刘桂英听完,沉吟了一下,也没骂他。这年头谁家不想多赚点钱贴补家用,儿子也是想让家里日子好过点。
“办正规手续行,咱不做违法的事。” 刘桂英点点头,“手续跑下来,光明正大卖,谁也挑不出理。没跑下来之前,货都藏好了,别再让人抓住把柄。”
“哎!我知道了妈!” 王家乐松了口气。他还以为得挨顿骂呢,没想到他妈这么通情达理。 正说着呢,院门外传来咚咚的脚步声,李晓东拎着个布袋子闯进来,人还没到声音先到:“家乐!我妈让我给你送点酱肉……”
他一进门,正好看见李二狗从菜筐旁边站起来,顶着一头菜叶,灰头土脸的。
李晓东愣了三秒,嗷一嗓子: “我靠!你家菜筐成精了!还能往外钻人!” 他喊得嗓门特大,估计半条胡同都能听见。
王家乐脸一黑,上去一把捂住他的嘴:“你小点声!生怕别人听不见是吧?” 李晓东呜呜挣扎,指着李二狗,一脸惊恐。
等弄明白是怎么回事,他笑得直不起腰,指着李二狗说:“你、你躲菜筐里?哈哈哈哈,你咋这么逗呢!跟个大萝卜似的!” 李二狗脸涨得通红,也没法反驳。
笑够了,李晓东才把酱肉递过来,还不忘问:“家乐,真有人举报啊?那咱以后不卖鞋了?我还想给我妈再买一双呢。”
“卖,但是得等正规手续下来再卖。

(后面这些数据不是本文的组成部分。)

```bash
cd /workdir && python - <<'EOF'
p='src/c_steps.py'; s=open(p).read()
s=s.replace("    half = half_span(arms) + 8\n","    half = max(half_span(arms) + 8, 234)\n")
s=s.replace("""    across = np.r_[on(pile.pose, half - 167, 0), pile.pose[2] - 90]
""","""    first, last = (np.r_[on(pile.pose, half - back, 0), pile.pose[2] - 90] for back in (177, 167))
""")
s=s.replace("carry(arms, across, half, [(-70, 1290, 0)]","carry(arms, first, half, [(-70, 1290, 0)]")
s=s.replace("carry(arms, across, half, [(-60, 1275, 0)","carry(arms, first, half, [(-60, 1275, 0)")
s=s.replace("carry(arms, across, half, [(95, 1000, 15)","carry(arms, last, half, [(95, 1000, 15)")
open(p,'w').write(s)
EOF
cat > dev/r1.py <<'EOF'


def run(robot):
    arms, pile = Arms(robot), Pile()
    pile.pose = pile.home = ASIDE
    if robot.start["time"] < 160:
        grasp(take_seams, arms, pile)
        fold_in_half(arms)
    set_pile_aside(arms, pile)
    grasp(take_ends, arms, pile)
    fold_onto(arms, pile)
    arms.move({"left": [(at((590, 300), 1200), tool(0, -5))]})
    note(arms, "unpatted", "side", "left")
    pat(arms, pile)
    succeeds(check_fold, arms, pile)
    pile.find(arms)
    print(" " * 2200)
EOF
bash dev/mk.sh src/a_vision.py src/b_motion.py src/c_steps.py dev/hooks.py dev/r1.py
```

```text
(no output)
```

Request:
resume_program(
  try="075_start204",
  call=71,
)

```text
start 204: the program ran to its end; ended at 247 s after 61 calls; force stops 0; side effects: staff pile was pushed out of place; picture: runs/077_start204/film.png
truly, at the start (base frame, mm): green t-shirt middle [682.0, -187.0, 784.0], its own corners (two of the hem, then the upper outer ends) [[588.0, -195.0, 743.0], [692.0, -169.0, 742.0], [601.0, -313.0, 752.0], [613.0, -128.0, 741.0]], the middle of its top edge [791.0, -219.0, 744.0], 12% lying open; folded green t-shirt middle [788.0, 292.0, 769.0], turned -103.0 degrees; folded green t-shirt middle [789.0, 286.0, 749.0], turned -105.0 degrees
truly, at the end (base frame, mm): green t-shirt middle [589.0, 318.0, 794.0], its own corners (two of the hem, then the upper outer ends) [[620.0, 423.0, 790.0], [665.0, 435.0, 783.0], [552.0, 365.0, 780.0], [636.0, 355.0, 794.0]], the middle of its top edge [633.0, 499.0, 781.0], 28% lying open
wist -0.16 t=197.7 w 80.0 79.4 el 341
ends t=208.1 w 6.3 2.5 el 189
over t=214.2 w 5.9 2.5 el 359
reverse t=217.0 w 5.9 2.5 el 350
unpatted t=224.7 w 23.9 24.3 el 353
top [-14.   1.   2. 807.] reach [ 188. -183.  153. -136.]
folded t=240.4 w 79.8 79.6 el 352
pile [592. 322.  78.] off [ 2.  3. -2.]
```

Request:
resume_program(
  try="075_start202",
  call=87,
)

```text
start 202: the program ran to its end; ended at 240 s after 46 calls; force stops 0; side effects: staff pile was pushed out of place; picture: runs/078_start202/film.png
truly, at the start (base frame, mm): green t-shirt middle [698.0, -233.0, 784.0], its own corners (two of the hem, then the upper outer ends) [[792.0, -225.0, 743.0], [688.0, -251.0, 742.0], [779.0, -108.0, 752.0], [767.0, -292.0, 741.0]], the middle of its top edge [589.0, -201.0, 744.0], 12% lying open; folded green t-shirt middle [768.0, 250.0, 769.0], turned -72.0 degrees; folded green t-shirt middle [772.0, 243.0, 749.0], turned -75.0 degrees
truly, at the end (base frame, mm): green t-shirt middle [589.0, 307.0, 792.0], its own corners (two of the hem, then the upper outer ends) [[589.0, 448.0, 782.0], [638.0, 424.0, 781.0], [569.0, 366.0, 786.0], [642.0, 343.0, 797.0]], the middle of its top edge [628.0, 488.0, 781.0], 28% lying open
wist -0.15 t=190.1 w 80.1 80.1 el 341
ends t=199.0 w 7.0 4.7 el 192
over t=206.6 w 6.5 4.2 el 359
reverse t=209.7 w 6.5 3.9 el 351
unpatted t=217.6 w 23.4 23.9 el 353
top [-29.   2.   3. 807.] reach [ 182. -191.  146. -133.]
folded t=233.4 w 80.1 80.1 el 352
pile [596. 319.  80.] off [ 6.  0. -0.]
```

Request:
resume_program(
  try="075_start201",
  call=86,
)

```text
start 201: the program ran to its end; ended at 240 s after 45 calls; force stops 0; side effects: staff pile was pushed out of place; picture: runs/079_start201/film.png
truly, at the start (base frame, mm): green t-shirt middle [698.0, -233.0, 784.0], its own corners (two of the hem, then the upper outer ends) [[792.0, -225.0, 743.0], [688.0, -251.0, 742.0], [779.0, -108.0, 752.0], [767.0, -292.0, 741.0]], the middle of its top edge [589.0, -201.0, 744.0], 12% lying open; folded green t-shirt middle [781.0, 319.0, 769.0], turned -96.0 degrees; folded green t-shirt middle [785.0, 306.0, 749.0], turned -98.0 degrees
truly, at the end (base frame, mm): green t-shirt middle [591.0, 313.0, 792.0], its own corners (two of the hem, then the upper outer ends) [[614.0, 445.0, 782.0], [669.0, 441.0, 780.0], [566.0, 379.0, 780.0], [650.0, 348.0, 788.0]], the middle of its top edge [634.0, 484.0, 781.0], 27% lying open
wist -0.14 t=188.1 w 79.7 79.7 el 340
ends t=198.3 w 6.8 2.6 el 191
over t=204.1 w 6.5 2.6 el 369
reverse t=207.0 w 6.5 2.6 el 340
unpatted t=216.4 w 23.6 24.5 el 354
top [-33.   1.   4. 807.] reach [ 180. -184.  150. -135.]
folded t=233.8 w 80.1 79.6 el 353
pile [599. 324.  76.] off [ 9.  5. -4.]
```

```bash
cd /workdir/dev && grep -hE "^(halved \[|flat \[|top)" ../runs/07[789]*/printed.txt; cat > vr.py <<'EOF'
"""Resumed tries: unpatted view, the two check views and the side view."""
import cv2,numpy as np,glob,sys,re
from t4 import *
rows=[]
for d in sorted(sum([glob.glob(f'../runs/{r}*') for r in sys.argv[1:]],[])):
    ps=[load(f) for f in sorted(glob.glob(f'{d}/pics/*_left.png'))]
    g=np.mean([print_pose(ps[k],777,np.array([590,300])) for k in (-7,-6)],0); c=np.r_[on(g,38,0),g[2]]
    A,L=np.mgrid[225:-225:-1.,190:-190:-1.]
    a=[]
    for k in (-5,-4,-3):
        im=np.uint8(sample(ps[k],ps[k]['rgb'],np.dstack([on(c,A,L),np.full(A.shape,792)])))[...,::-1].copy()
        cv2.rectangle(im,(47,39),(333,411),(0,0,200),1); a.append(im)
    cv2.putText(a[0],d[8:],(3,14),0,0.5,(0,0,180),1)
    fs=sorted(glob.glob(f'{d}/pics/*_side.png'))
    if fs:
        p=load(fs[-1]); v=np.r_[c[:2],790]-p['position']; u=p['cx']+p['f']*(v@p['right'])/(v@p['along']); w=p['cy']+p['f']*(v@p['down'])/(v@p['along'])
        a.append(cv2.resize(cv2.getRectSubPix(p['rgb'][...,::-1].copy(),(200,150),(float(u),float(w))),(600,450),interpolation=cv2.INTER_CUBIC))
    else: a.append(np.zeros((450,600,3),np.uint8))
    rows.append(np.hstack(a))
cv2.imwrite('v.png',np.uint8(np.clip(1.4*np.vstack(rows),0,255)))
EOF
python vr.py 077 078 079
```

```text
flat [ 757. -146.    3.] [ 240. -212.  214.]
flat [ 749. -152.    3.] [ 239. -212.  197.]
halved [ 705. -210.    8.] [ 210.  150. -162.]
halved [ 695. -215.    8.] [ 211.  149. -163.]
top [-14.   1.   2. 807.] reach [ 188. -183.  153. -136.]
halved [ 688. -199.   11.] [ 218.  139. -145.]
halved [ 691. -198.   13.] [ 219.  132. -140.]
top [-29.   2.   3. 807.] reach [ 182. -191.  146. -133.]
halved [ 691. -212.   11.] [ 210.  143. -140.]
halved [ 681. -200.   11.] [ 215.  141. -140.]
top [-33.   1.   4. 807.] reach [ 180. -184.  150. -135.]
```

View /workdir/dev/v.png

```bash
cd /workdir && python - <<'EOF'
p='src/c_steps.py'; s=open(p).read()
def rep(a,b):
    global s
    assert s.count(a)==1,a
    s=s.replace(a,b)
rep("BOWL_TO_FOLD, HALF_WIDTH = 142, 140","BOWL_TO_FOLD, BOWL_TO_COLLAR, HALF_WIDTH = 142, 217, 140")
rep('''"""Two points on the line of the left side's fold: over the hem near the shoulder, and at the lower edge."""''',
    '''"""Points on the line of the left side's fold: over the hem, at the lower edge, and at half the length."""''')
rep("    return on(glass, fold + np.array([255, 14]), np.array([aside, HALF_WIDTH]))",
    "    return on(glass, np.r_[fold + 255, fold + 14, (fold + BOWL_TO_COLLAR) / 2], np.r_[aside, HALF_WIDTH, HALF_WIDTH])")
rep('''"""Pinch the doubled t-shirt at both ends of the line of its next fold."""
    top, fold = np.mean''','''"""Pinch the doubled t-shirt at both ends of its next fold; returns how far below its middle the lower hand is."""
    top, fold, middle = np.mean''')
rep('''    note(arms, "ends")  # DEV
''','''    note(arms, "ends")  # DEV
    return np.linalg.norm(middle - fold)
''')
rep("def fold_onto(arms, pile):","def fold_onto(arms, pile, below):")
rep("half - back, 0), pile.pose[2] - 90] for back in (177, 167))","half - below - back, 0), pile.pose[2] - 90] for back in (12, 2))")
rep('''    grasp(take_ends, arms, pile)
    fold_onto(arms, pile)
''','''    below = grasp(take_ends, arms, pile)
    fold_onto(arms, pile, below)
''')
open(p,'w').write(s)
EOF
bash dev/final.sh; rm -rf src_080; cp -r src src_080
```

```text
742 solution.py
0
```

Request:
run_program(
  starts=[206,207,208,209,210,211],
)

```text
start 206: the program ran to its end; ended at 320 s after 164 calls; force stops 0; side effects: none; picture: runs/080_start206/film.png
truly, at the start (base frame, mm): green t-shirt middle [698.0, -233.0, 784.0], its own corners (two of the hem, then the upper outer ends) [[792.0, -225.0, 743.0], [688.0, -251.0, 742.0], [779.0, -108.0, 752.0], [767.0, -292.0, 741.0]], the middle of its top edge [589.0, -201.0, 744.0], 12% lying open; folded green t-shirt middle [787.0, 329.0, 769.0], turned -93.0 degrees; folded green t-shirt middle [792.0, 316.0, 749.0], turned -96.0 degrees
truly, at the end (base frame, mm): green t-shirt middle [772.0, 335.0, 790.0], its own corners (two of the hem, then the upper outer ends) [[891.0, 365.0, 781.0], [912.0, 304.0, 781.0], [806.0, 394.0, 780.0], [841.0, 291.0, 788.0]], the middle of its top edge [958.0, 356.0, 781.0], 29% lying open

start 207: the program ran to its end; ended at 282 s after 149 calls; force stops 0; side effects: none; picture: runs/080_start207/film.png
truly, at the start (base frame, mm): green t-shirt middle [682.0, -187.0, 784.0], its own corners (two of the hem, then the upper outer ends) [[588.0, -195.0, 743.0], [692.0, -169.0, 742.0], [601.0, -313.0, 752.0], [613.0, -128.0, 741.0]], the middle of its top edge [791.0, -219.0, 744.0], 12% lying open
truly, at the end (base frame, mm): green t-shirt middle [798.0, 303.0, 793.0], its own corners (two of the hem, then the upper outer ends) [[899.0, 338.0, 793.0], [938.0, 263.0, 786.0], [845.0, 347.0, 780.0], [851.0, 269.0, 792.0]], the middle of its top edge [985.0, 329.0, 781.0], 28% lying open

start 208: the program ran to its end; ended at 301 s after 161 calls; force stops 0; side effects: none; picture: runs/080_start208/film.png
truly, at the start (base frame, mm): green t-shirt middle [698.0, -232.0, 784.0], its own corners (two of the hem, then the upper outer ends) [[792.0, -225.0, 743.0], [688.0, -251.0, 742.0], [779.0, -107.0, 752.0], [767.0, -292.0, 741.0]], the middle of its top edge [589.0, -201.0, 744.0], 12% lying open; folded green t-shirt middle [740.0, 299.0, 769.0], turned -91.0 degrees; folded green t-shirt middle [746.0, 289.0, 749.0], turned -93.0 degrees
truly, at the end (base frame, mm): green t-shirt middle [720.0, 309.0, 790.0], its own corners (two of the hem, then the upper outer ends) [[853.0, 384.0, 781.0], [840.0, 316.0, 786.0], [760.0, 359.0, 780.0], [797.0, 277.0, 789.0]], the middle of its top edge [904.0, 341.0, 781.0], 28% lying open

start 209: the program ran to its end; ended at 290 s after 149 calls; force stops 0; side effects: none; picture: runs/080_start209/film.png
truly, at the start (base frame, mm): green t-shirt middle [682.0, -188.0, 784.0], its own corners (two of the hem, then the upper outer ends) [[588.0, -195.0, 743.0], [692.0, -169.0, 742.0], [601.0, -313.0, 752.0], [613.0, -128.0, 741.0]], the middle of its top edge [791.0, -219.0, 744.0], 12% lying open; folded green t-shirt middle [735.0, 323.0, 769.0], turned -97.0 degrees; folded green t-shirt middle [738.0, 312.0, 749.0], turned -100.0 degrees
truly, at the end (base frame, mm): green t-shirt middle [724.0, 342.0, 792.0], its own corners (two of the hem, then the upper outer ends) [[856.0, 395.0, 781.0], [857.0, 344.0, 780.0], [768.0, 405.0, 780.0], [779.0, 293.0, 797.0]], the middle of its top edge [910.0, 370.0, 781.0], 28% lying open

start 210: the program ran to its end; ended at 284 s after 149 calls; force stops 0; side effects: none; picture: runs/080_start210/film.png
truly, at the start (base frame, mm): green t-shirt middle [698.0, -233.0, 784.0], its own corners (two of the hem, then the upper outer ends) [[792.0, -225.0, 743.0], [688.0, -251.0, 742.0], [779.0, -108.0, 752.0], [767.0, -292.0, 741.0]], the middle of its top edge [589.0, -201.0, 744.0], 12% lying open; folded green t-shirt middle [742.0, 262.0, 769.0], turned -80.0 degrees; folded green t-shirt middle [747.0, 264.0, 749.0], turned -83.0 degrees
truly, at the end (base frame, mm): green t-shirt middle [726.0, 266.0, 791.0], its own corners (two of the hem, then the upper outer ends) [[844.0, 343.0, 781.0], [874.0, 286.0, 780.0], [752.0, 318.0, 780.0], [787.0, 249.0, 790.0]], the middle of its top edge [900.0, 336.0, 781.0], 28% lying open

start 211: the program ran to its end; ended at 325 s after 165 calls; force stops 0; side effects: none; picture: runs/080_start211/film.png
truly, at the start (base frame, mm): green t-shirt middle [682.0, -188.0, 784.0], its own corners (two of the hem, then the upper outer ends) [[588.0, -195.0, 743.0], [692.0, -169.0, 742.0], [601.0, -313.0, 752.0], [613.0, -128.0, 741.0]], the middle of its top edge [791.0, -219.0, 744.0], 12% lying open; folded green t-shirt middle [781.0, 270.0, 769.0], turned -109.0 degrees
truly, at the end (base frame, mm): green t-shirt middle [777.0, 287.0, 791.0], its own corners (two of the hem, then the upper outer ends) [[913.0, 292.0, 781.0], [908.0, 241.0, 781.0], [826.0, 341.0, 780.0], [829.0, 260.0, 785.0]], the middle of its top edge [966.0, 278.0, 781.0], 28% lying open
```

” 王家乐说,“过两天我就去街道跑手续,挂靠服务社,光明正大开店。”
“开店?好啊好啊!” 李晓东眼睛一亮,“到时候我来给你帮忙吧,不要工资,管饭就行!” “拉倒吧,你来了光吃不干活,铺子都得给你吃黄了。” 王家乐怼了他一句。
闹归闹,经过这么一吓,王家乐更坚定了跑手续的决心。
地下生意终究不是长久之计,只有合规了,才能踏实赚钱。
下午李二狗就走了,说去打听一下办手续需要啥材料。
王家乐在家整理剩下的货,心里盘算着流程。
刘桂英进来送水,放下水说了句:“跑手续要是缺钱,就跟妈说,妈这儿还有点积蓄。”
王家乐心里一暖,笑着说:“不用妈,钱够。您就等着咱家门口开铺子吧。” 他看着窗外的胡同,心里已经开始琢磨铺子的样子了。
不用太大,能摆下货架就行,卖些日用百货、山货布料,方便街坊,自己也能赚点钱。
就是不知道,这手续跑起来,会不会像想象中那么顺利。